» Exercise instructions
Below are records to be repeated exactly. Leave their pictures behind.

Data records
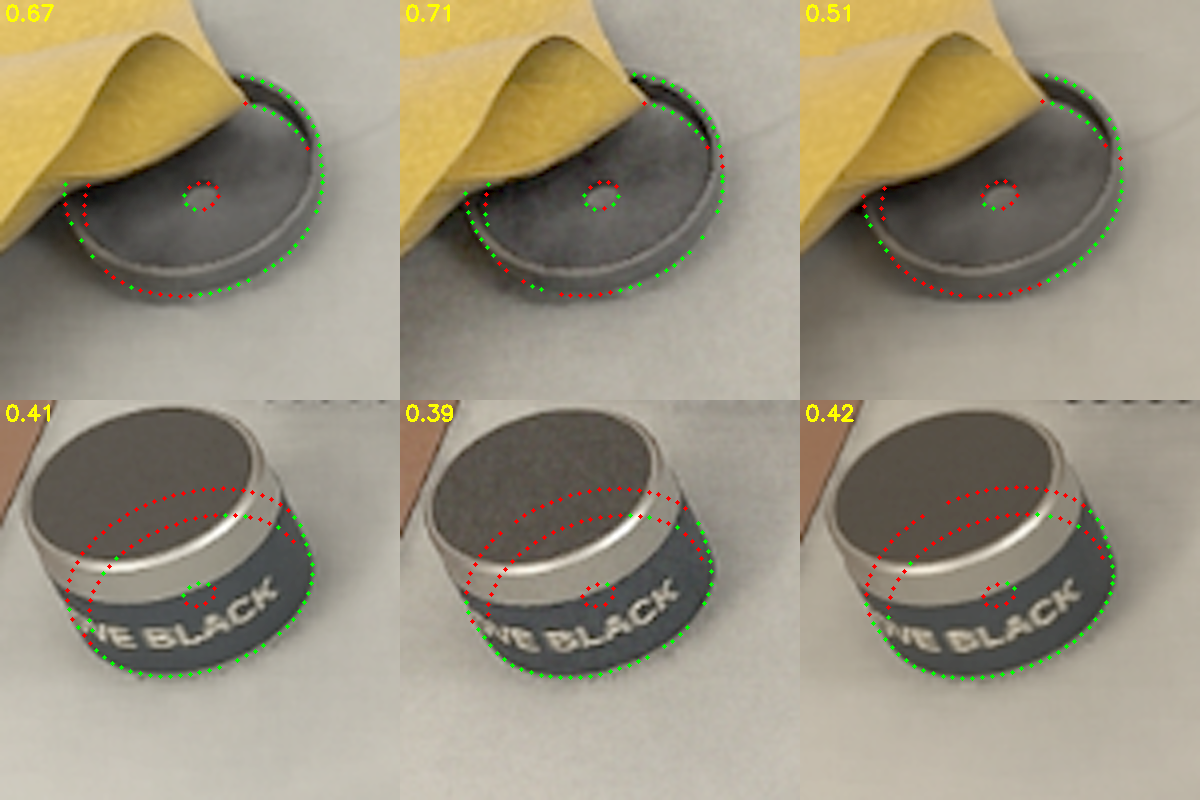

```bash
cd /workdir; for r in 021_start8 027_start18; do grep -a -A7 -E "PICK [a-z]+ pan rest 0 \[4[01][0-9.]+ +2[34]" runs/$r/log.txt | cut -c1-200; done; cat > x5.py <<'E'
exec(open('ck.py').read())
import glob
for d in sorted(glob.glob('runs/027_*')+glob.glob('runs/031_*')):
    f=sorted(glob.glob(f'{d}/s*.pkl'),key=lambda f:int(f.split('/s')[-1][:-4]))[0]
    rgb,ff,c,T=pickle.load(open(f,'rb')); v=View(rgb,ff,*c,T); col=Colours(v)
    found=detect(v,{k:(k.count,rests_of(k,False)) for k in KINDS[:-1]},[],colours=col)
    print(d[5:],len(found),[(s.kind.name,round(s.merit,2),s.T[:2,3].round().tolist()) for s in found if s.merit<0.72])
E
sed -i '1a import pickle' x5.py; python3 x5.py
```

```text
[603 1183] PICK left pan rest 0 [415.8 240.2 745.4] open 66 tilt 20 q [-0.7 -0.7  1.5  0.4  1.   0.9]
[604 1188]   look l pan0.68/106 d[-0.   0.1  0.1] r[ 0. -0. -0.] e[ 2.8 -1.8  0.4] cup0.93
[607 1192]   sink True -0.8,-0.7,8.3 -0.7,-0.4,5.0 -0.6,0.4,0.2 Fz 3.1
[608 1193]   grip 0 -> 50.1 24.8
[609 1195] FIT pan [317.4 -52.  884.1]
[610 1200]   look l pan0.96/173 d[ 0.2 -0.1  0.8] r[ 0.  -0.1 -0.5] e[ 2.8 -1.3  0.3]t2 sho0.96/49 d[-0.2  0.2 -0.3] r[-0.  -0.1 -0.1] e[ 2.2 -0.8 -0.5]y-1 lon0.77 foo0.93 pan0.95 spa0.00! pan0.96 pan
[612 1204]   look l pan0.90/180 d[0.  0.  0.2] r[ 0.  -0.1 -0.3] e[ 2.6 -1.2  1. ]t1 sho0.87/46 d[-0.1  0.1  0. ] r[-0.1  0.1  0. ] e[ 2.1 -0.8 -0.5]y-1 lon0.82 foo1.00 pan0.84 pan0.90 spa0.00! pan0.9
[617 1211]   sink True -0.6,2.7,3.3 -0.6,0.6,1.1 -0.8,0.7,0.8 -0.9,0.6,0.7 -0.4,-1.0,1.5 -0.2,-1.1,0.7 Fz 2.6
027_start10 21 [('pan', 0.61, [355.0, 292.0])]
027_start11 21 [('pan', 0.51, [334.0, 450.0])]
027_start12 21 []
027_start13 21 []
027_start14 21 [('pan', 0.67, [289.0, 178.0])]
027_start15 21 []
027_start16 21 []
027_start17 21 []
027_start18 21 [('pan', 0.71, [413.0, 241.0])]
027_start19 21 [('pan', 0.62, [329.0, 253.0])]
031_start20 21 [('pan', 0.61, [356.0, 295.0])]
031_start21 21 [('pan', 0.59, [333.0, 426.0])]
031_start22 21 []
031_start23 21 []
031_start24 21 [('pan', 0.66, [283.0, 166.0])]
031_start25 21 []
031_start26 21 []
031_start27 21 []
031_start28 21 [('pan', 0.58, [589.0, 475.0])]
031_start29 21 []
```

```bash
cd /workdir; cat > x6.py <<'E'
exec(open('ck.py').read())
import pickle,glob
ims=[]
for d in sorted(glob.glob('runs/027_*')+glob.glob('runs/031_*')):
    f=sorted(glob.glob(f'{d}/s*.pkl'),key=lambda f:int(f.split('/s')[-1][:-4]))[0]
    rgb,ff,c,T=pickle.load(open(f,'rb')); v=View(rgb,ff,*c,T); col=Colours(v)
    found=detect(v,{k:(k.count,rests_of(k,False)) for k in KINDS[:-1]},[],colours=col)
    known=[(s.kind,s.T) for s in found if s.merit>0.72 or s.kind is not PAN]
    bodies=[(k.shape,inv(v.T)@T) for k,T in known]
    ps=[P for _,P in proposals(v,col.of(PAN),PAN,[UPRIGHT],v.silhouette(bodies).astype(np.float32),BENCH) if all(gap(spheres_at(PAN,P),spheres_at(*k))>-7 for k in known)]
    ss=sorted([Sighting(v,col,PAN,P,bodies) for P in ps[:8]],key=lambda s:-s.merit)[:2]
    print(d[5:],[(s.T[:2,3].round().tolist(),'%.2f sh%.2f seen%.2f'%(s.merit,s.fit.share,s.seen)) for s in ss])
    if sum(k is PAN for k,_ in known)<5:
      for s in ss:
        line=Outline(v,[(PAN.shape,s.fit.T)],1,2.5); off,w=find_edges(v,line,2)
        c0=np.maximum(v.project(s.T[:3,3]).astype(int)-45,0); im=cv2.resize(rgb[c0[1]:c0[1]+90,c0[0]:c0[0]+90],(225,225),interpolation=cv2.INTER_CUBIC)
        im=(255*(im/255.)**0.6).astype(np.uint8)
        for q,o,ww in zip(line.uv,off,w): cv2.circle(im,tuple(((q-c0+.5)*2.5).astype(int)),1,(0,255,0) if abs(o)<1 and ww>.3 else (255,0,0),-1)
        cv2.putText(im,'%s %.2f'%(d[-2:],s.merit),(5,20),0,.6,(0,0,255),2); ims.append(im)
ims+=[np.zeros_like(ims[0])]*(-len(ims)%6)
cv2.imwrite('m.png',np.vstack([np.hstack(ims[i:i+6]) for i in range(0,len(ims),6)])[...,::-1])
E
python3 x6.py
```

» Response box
```bash
cd /workdir; for r in 021_start8 027_start18; do grep -a -A7 -E "PICK [a-z]+ pan rest 0 \[4[01][0-9.]+ +2[34]" runs/$r/log.txt | cut -c1-200; done; cat > x5.py <<'E'
exec(open('ck.py').read())
import glob
for d in sorted(glob.glob('runs/027_*')+glob.glob('runs/031_*')):
    f=sorted(glob.glob(f'{d}/s*.pkl'),key=lambda f:int(f.split('/s')[-1][:-4]))[0]
    rgb,ff,c,T=pickle.load(open(f,'rb')); v=View(rgb,ff,*c,T); col=Colours(v)
    found=detect(v,{k:(k.count,rests_of(k,False)) for k in KINDS[:-1]},[],colours=col)
    print(d[5:],len(found),[(s.kind.name,round(s.merit,2),s.T[:2,3].round().tolist()) for s in found if s.merit<0.72])
E
sed -i '1a import pickle' x5.py; python3 x5.py
```

```text
[603 1183] PICK left pan rest 0 [415.8 240.2 745.4] open 66 tilt 20 q [-0.7 -0.7  1.5  0.4  1.   0.9]
[604 1188]   look l pan0.68/106 d[-0.   0.1  0.1] r[ 0. -0. -0.] e[ 2.8 -1.8  0.4] cup0.93
[607 1192]   sink True -0.8,-0.7,8.3 -0.7,-0.4,5.0 -0.6,0.4,0.2 Fz 3.1
[608 1193]   grip 0 -> 50.1 24.8
[609 1195] FIT pan [317.4 -52.  884.1]
[610 1200]   look l pan0.96/173 d[ 0.2 -0.1  0.8] r[ 0.  -0.1 -0.5] e[ 2.8 -1.3  0.3]t2 sho0.96/49 d[-0.2  0.2 -0.3] r[-0.  -0.1 -0.1] e[ 2.2 -0.8 -0.5]y-1 lon0.77 foo0.93 pan0.95 spa0.00! pan0.96 pan
[612 1204]   look l pan0.90/180 d[0.  0.  0.2] r[ 0.  -0.1 -0.3] e[ 2.6 -1.2  1. ]t1 sho0.87/46 d[-0.1  0.1  0. ] r[-0.1  0.1  0. ] e[ 2.1 -0.8 -0.5]y-1 lon0.82 foo1.00 pan0.84 pan0.90 spa0.00! pan0.9
[617 1211]   sink True -0.6,2.7,3.3 -0.6,0.6,1.1 -0.8,0.7,0.8 -0.9,0.6,0.7 -0.4,-1.0,1.5 -0.2,-1.1,0.7 Fz 2.6
027_start10 21 [('pan', 0.61, [355.0, 292.0])]
027_start11 21 [('pan', 0.51, [334.0, 450.0])]
027_start12 21 []
027_start13 21 []
027_start14 21 [('pan', 0.67, [289.0, 178.0])]
027_start15 21 []
027_start16 21 []
027_start17 21 []
027_start18 21 [('pan', 0.71, [413.0, 241.0])]
027_start19 21 [('pan', 0.62, [329.0, 253.0])]
031_start20 21 [('pan', 0.61, [356.0, 295.0])]
031_start21 21 [('pan', 0.59, [333.0, 426.0])]
031_start22 21 []
031_start23 21 []
031_start24 21 [('pan', 0.66, [283.0, 166.0])]
031_start25 21 []
031_start26 21 []
031_start27 21 []
031_start28 21 [('pan', 0.58, [589.0, 475.0])]
031_start29 21 []
```

```bash
cd /workdir; cat > x6.py <<'E'
exec(open('ck.py').read())
import pickle,glob
ims=[]
for d in sorted(glob.glob('runs/027_*')+glob.glob('runs/031_*')):
    f=sorted(glob.glob(f'{d}/s*.pkl'),key=lambda f:int(f.split('/s')[-1][:-4]))[0]
    rgb,ff,c,T=pickle.load(open(f,'rb')); v=View(rgb,ff,*c,T); col=Colours(v)
    found=detect(v,{k:(k.count,rests_of(k,False)) for k in KINDS[:-1]},[],colours=col)
    known=[(s.kind,s.T) for s in found if s.merit>0.72 or s.kind is not PAN]
    bodies=[(k.shape,inv(v.T)@T) for k,T in known]
    ps=[P for _,P in proposals(v,col.of(PAN),PAN,[UPRIGHT],v.silhouette(bodies).astype(np.float32),BENCH) if all(gap(spheres_at(PAN,P),spheres_at(*k))>-7 for k in known)]
    ss=sorted([Sighting(v,col,PAN,P,bodies) for P in ps[:8]],key=lambda s:-s.merit)[:2]
    print(d[5:],[(s.T[:2,3].round().tolist(),'%.2f sh%.2f seen%.2f'%(s.merit,s.fit.share,s.seen)) for s in ss])
    if sum(k is PAN for k,_ in known)<5:
      for s in ss:
        line=Outline(v,[(PAN.shape,s.fit.T)],1,2.5); off,w=find_edges(v,line,2)
        c0=np.maximum(v.project(s.T[:3,3]).astype(int)-45,0); im=cv2.resize(rgb[c0[1]:c0[1]+90,c0[0]:c0[0]+90],(225,225),interpolation=cv2.INTER_CUBIC)
        im=(255*(im/255.)**0.6).astype(np.uint8)
        for q,o,ww in zip(line.uv,off,w): cv2.circle(im,tuple(((q-c0+.5)*2.5).astype(int)),1,(0,255,0) if abs(o)<1 and ww>.3 else (255,0,0),-1)
        cv2.putText(im,'%s %.2f'%(d[-2:],s.merit),(5,20),0,.6,(0,0,255),2); ims.append(im)
ims+=[np.zeros_like(ims[0])]*(-len(ims)%6)
cv2.imwrite('m.png',np.vstack([np.hstack(ims[i:i+6]) for i in range(0,len(ims),6)])[...,::-1])
E
python3 x6.py
```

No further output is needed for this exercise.